The proactive plan seemed simple enough. The growing tomato plants would be safely tied to the wooden trellises, which would better distribute the weight than the previous individual supports had. We had the perfect place to erect them, the south-facing plot next to our bricked garage wall, the scene of last year’s prolific patch.
The needed materials as shown in the picture were easy enough to come by. My wife had already obtained the sturdy oak stakes. I retreated to the neighbor’s farm for baling twine.
Using a measuring tape and a container of flour, the experts measured and marked where the supporting sets of three stakes each would go. Our energetic son climbed the stepladder with sledgehammer in hand, and the seven-foot posts were pounded into the fertile ground at an angle so they crossed near the top. Not wanting to look too professional, we just eyeballed the angles.
After each set of stakes was thumped into place, we attached the crossbars, again three on each side. We secured them to the stakes by crisscrossing lengths of twine around and around and tying them off. I think I can tie square knots in my sleep now.
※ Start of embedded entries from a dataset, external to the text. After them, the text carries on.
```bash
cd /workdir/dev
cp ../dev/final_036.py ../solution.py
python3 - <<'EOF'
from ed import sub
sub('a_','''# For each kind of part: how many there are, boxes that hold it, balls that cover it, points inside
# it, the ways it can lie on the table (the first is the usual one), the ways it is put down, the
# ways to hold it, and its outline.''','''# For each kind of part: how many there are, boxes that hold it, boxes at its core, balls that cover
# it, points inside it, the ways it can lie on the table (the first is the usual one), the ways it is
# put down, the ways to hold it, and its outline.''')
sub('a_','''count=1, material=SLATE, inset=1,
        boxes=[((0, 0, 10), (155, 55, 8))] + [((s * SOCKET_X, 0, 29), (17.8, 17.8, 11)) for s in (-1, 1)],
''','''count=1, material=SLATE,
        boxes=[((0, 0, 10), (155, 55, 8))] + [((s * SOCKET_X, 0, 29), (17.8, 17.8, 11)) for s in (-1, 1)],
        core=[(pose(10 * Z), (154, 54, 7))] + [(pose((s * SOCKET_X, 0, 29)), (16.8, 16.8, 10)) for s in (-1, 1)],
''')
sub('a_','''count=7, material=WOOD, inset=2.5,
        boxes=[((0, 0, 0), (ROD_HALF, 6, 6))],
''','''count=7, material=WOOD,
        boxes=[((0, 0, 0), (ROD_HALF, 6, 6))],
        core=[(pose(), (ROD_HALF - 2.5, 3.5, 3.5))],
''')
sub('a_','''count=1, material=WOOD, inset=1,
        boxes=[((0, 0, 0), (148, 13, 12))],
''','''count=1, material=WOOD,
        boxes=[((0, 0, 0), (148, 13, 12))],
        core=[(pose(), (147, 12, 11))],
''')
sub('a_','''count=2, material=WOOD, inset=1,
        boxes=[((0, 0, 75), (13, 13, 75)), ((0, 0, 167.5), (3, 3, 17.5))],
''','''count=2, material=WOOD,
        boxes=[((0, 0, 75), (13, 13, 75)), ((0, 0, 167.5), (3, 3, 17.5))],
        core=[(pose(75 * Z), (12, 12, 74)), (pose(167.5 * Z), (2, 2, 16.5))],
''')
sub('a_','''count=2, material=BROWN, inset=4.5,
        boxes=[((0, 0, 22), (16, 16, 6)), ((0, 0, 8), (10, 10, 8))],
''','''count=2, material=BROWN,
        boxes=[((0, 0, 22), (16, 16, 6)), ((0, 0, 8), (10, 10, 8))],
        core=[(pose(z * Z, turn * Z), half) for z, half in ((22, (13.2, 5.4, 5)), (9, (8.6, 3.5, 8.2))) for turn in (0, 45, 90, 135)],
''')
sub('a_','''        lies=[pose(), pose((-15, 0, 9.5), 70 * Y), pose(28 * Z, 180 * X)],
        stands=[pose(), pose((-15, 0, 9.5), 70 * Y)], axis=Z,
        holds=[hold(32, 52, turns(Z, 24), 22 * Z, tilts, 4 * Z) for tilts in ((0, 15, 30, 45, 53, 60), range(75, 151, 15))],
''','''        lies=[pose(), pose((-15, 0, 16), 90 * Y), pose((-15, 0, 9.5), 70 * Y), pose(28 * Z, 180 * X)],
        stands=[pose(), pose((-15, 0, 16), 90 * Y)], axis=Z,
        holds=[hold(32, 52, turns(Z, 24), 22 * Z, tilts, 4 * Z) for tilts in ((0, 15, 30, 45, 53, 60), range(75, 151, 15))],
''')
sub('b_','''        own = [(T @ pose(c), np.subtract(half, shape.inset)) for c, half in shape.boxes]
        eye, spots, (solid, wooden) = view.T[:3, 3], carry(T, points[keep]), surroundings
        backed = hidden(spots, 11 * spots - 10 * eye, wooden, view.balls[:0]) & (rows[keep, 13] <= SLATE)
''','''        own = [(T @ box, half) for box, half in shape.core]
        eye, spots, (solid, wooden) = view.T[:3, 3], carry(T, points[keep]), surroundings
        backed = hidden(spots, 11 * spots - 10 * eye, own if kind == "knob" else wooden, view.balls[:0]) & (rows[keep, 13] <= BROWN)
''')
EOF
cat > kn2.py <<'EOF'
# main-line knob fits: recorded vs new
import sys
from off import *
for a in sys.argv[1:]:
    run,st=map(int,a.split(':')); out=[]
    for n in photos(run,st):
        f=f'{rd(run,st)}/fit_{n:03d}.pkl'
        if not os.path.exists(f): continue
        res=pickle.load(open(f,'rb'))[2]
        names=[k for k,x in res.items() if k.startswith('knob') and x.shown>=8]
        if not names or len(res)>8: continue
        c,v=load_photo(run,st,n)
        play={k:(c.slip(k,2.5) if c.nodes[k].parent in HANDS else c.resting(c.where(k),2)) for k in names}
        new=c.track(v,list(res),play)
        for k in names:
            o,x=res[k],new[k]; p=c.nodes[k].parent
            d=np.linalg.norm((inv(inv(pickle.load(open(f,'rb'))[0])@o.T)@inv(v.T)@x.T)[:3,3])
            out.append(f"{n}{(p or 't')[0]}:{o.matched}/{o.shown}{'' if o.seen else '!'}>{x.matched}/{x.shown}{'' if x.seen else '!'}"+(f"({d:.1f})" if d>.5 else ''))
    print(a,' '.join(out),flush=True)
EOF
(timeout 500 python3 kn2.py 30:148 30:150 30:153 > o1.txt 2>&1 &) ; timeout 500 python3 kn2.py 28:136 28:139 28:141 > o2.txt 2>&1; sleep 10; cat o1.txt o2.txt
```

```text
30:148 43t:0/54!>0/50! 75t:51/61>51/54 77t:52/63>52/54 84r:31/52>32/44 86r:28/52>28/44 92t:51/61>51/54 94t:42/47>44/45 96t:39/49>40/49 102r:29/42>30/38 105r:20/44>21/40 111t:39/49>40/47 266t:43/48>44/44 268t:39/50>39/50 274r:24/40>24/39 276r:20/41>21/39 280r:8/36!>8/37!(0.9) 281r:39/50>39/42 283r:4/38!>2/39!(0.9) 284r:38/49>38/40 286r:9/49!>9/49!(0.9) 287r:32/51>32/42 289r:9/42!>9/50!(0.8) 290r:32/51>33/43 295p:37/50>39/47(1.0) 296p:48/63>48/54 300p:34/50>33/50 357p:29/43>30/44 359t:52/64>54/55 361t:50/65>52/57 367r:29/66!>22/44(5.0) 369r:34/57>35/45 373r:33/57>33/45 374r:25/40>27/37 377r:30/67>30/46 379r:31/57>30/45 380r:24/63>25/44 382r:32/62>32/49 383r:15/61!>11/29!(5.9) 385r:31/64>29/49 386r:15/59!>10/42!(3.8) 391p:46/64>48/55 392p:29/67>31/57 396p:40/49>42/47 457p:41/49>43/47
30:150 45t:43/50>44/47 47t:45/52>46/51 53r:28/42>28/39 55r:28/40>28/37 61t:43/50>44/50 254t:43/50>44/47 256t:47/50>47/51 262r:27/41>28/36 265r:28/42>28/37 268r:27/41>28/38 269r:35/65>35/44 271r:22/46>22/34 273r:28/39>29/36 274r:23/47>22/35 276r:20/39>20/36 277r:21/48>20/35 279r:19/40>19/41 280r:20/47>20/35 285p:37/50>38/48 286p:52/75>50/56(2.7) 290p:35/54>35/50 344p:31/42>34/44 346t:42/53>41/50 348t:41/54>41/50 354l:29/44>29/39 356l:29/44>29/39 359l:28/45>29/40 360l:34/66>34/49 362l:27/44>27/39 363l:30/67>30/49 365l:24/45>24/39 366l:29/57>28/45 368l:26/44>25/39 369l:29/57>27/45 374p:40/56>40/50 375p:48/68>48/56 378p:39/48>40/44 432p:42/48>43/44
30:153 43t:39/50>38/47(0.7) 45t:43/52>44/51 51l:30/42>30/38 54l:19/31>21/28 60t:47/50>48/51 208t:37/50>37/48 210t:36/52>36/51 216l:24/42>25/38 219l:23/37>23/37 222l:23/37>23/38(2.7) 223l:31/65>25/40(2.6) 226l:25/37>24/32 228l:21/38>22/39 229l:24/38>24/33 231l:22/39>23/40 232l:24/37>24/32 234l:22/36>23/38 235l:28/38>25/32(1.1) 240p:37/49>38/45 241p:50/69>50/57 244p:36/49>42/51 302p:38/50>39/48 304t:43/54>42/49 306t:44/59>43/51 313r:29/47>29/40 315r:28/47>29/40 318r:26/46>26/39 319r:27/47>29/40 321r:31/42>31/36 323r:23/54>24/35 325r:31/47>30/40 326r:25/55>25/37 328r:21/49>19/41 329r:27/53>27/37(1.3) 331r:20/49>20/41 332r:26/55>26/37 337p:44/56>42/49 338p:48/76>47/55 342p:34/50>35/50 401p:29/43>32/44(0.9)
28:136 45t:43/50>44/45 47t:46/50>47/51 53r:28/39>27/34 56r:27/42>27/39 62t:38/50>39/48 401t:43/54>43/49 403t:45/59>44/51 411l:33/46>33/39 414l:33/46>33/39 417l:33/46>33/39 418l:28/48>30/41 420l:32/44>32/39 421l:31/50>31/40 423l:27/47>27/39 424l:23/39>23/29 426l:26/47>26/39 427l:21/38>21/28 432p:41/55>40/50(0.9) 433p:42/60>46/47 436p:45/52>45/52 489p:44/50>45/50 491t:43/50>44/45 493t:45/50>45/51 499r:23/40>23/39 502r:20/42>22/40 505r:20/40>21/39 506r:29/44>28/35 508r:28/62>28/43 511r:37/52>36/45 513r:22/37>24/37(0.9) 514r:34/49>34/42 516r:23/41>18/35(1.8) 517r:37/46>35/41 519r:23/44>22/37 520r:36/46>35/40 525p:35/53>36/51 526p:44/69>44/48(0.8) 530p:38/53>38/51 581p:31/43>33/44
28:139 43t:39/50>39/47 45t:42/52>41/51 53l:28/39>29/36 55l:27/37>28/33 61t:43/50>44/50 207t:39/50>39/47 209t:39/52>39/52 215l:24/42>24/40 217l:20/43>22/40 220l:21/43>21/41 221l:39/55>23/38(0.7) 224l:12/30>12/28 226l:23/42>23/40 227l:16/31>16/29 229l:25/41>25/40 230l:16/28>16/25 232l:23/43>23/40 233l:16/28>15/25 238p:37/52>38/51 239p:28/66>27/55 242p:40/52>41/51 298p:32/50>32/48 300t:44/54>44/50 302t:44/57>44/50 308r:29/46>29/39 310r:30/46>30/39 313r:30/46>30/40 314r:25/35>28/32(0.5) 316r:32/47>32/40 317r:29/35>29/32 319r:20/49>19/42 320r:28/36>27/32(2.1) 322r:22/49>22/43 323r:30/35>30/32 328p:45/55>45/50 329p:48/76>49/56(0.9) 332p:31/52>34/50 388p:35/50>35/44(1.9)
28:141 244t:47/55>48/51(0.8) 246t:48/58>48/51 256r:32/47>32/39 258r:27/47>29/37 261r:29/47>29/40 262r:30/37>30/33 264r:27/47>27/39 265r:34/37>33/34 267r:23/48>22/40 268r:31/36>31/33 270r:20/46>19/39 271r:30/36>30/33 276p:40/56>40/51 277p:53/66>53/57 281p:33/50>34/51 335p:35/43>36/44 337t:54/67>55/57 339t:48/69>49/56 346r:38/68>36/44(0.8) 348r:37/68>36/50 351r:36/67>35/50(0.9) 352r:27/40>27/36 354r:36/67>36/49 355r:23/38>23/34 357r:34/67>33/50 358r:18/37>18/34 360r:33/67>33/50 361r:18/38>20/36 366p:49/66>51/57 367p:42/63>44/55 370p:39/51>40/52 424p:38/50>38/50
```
Each bar was leveled in place. A top bar, which according to our son was purely for looks, was laid in the cradle of where the angled stakes intersected.
Once the first trellis was completed, one would think the second would go easier. Somehow that didn’t really happen. Still, it turned out all right, just a little off skew. The tomatoes won’t care.
In the process of all this measuring, climbing, pounding, angling, leveling and tying, we threw in a little kibitzing as well. You know how mother, father and son, and husband and wife can be. Personal, profound, picky, sarcastic, vulnerable, venerable, loved.
This constructing trio was all that and then some on this lovely morning. While we worked beneath a cerulean sky, robins, nuthatches, house wrens and blue birds called and fed and gathered nesting materials all around us.
Building anything isn’t exactly my strong suit, unless it’s memories. Indeed, this morning well spent fit that definition like a gardener’s glove. In truth, we had built more than tomato trellises.
Creating productive, valued, lasting recollections with family seemed a most appropriate way to prepare for Memorial Day. Come late summer, when the heirlooms are heavy laden but securely ripening, memories of a different flavor will be made.